What actually causes stalking?
Firstly; we need to understand that the underlying basis of so called stalking is that of the primary mechanism of attachment. I have spoken of the biology of attachment before, but to sum up, we are all generally born wired to make emotional attachments as a primary survival strategy of, not just our species, but throughout a wide variety of species. Generally speaking, although our modern society now provides a safety net, an infant that doesn’t form an emotional bond to a parent figure has little hope of survival. Many factors can lead to a breakdown of the primary attachment.
- Prior to conception; epigenetic factors passed down through changes in DNA in eggs and sperm that can lead to developmental problems in emotional processing and behaviours that may interfere with and sabotage the attachment process.

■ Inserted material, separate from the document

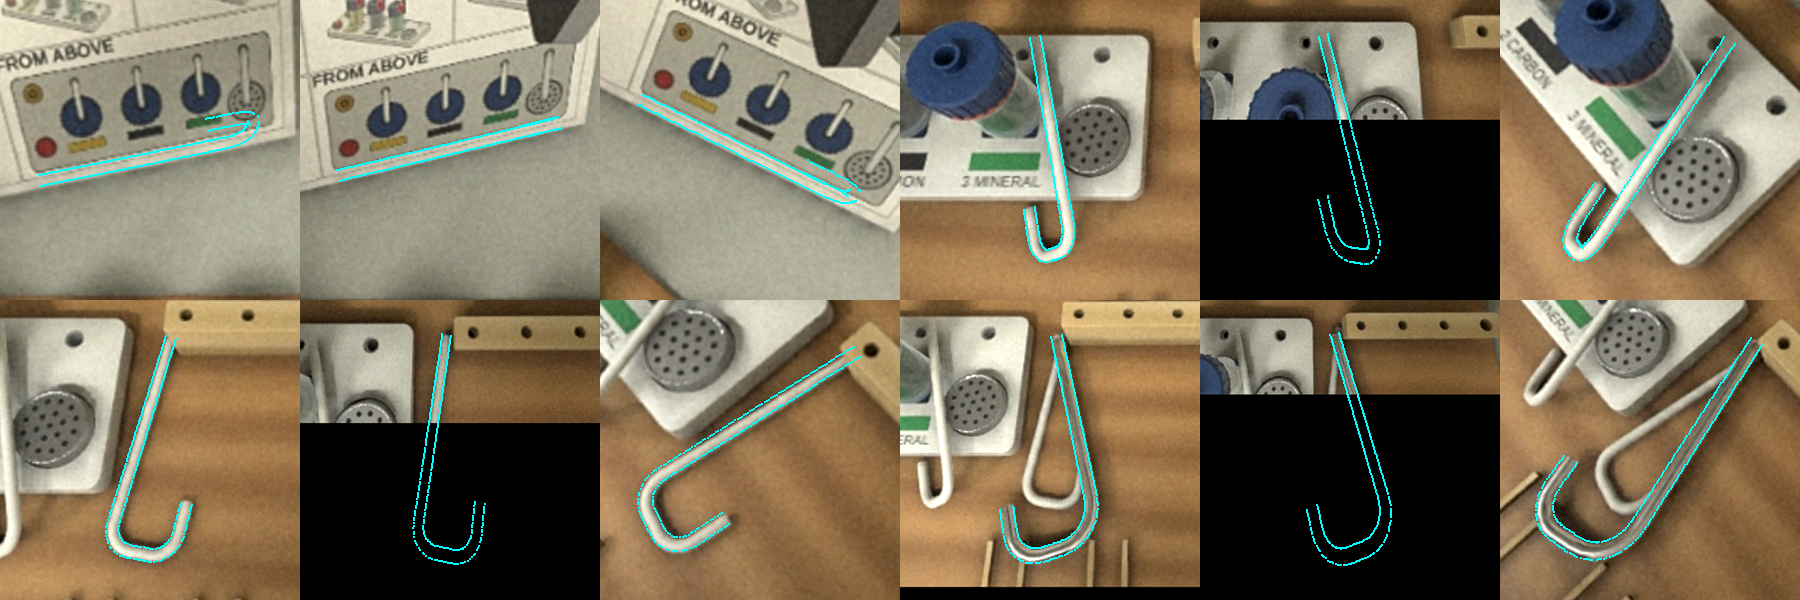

- In utero (during pregnancy); If the mother is experiencing repetitive stressful environments the foetus in the womb is bombarded by stress associated hormones. Repeated aggression, for instance, is associated with elevated levels of testosterone, and in turn, elevated levels of testosterone in the womb have recently been linked to the development of autism.
- At birth and during early years; a mother may suffer postpartum depression which interferes with emotional bonding. A combination of 1 & 2 may result in an infant that is difficult to bond with and triggers a mother to be emotionally unavailable. Many other external and internal factors can contribute to a failure to form an emotional bond after birth.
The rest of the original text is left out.